I feel like I'm leaning towards #1 or #2. I don't really want developers to have to write code for the custom attributes. If there's a good way to manage this through configuration, that could be nice. For example, if we had a CustomAttribute
model, we could do something like
attr = CustomAttribute.new
attr.type = :int
attr.value = 2
resource.custom_attributes << attr
And then write that to the ledger using their API
Let's talk about this tomorrow
Random thoughts for discussion:
- There also may be a way to make this part of the
config.rb
of an Adaptor
If devs will be using different custom attributes, then the operations need to be able to account for that. For example, a Create
needs to know you want to save that CustomAttribute
. Or perhaps we can also make the operation.perform
method take a block:
operation.perform do |adaptor:, resource:|
# Do something here.
end
One challenge there is that each adaptor has different ways of interacting with the ledger. For example, QBO is Faraday requests and Stripe is ruby objects.
From sync:
- consumer of library can provide custom serializer for operation
CustomAttributeCollection
andCustomAttribute
,type
is optional
After some more work on this, I see a couple solutions that are worth discussing:
Solution 1
customer = LedgerSync::Customer.new(
name: 'Test Name',
foo: 'bar',
custom_attributes: {
LedgerSync::ResourceAttribute::Custom.new(
name: :foo,
type: Type::String
)
}
)
customer.name # => 'Test Name'
customer.foo # => 'bar'
customer.custom_attributes # => [
<LedgerSync::ResourceAttribute::Custom @name="foo">
]
class CustomLedgerSerializer < LedgerSync::NetSuite::Customer::LedgerSerializer
attribute ledger_attribute: 'custom_foo_field_in_ledger',
resource_attribute: :foo
end
op = LedgerSync::NetSuite::Customer::Create.new(
adaptor: adaptor,
ledger_deserializer: CustomLedgerSerializer,
ledger_serializer: CustomLedgerSerializer,
resource: customer
)
op.perform
Solution 2
class CustomCustomer < LedgerSync::Customer
attribute :foo, type: Type::String
end
customer = CustomCustomer.new(
name: 'Test Name',
foo: 'bar'
)
customer.name # => 'Test Name'
customer.foo # => 'bar'
customer.custom_attributes # NotDefinedError
class CustomLedgerSerializer < LedgerSync::NetSuite::Customer::LedgerSerializer
attribute ledger_attribute: 'custom_foo_field_in_ledger',
resource_attribute: :foo
end
op = LedgerSync::NetSuite::Customer::Create.new(
adaptor: adaptor,
ledger_deserializer: CustomLedgerSerializer,
ledger_serializer: CustomLedgerSerializer,
resource: customer
)
op.perform
Other
Operation validation contracts are hard-coded into the operation. We can get make this more dynamic by allowing it to be passed in on operation initialization. This will at least give you the ability validate at the operation level if you want to.

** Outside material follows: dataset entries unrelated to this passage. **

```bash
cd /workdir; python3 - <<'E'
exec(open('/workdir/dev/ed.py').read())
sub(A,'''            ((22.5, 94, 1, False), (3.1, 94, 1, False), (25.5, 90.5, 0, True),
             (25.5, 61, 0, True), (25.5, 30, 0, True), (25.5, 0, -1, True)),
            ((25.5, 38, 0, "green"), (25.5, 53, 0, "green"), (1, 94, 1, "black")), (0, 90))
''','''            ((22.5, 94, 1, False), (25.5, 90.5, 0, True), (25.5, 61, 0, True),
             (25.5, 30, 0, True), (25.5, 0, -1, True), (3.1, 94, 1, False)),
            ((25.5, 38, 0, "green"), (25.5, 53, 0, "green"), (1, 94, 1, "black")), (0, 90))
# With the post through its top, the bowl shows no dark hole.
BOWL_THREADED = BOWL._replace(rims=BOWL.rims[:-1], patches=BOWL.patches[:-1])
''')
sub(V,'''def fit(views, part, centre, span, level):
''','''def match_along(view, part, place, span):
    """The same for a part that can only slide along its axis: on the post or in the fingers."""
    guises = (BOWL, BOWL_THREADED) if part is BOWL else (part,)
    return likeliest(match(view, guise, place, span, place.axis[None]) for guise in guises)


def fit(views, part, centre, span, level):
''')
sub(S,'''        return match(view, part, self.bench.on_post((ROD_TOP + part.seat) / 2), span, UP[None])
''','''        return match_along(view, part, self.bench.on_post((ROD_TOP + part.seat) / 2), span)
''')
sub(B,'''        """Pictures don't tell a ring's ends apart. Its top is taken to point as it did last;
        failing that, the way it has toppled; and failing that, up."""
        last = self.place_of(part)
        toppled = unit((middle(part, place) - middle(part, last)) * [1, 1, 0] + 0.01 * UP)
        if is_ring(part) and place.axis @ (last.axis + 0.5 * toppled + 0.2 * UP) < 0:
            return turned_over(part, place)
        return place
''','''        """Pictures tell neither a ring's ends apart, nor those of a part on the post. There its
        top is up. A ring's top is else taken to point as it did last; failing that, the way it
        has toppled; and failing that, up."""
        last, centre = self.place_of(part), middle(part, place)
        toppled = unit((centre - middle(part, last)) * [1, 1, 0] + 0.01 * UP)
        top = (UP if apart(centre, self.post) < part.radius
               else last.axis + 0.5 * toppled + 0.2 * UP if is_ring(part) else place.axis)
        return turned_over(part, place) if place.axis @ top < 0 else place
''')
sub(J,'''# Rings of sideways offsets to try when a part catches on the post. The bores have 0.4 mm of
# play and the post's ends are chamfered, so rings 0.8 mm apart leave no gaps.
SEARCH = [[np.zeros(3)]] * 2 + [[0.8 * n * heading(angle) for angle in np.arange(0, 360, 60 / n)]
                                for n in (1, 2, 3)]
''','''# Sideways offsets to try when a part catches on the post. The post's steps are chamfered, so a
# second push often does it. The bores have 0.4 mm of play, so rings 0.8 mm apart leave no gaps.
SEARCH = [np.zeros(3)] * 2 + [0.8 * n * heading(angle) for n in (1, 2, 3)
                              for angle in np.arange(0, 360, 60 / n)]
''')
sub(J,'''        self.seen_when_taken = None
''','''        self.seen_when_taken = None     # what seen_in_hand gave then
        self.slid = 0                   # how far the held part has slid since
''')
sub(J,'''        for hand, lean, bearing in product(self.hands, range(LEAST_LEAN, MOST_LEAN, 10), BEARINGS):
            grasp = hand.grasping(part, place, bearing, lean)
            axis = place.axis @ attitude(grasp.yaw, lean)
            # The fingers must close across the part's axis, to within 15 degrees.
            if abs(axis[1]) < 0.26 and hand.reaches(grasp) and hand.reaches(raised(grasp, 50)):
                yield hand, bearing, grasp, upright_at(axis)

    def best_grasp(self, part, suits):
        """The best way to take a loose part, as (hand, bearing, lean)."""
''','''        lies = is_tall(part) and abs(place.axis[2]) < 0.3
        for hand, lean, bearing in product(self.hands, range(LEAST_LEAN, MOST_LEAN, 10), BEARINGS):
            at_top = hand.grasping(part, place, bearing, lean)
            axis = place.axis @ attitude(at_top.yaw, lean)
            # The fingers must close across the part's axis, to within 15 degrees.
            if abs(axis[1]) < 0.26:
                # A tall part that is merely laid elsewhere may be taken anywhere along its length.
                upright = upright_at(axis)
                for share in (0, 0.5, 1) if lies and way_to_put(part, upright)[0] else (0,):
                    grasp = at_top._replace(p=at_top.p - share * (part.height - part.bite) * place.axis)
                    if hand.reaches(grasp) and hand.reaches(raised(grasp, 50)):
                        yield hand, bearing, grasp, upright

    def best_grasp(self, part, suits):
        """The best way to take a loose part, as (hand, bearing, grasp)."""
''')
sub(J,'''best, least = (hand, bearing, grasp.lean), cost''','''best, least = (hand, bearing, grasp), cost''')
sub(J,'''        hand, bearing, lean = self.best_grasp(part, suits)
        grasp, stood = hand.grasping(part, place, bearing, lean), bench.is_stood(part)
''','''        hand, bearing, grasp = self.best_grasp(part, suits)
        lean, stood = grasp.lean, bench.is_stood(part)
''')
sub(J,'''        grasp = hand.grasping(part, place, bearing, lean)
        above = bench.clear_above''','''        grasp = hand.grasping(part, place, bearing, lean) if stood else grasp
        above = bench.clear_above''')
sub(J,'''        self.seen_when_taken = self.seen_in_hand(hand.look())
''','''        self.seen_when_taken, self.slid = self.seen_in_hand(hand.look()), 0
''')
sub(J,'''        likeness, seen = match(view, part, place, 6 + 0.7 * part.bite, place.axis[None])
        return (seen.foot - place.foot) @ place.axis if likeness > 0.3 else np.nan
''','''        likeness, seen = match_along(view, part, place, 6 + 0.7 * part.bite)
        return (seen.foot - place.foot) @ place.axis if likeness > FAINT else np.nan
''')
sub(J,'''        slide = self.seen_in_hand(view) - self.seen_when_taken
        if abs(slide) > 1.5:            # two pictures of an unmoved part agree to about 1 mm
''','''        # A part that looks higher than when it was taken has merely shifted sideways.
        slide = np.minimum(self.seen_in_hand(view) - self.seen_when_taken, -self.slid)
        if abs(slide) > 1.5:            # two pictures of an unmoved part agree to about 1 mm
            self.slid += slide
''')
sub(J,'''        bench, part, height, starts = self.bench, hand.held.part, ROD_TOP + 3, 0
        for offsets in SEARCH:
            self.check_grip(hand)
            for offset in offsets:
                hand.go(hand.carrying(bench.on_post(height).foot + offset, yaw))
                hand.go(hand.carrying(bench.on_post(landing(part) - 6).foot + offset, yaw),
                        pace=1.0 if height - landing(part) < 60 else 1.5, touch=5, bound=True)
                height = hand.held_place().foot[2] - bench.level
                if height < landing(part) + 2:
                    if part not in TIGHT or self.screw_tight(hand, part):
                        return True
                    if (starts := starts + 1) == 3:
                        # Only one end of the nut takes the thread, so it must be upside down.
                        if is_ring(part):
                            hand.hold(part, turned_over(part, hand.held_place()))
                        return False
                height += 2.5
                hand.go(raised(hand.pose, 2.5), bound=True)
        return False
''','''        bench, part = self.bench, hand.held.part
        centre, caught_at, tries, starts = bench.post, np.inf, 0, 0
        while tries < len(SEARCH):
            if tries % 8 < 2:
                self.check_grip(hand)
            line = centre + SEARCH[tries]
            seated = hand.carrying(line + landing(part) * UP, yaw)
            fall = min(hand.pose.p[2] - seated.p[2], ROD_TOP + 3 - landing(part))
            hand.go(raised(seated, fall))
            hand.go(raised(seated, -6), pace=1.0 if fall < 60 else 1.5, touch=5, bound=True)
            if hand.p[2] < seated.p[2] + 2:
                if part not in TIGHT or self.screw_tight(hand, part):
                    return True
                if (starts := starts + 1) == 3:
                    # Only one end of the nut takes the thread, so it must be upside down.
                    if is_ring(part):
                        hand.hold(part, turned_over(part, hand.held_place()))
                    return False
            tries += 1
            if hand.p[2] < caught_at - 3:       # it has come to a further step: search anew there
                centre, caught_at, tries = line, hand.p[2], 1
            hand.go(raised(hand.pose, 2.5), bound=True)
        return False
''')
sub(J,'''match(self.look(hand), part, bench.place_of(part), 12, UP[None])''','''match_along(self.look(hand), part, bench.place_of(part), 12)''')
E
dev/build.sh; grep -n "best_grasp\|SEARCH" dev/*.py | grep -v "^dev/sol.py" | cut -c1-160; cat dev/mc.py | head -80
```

What I like about Solution 2 is that we don't mix concepts of attributes. I find the LedgerSync::Customer.new(name: 'test', custom_attributes: [...])
to be confusing because name
is a value of an attribute whereas custom_attributes
is something "special"/functional.
I like 2nd option. It's clean. If user needs to write custom serializer to handle the logic, defining custom resource should not be an issue.
As per live discussions, we will go with Solution 2.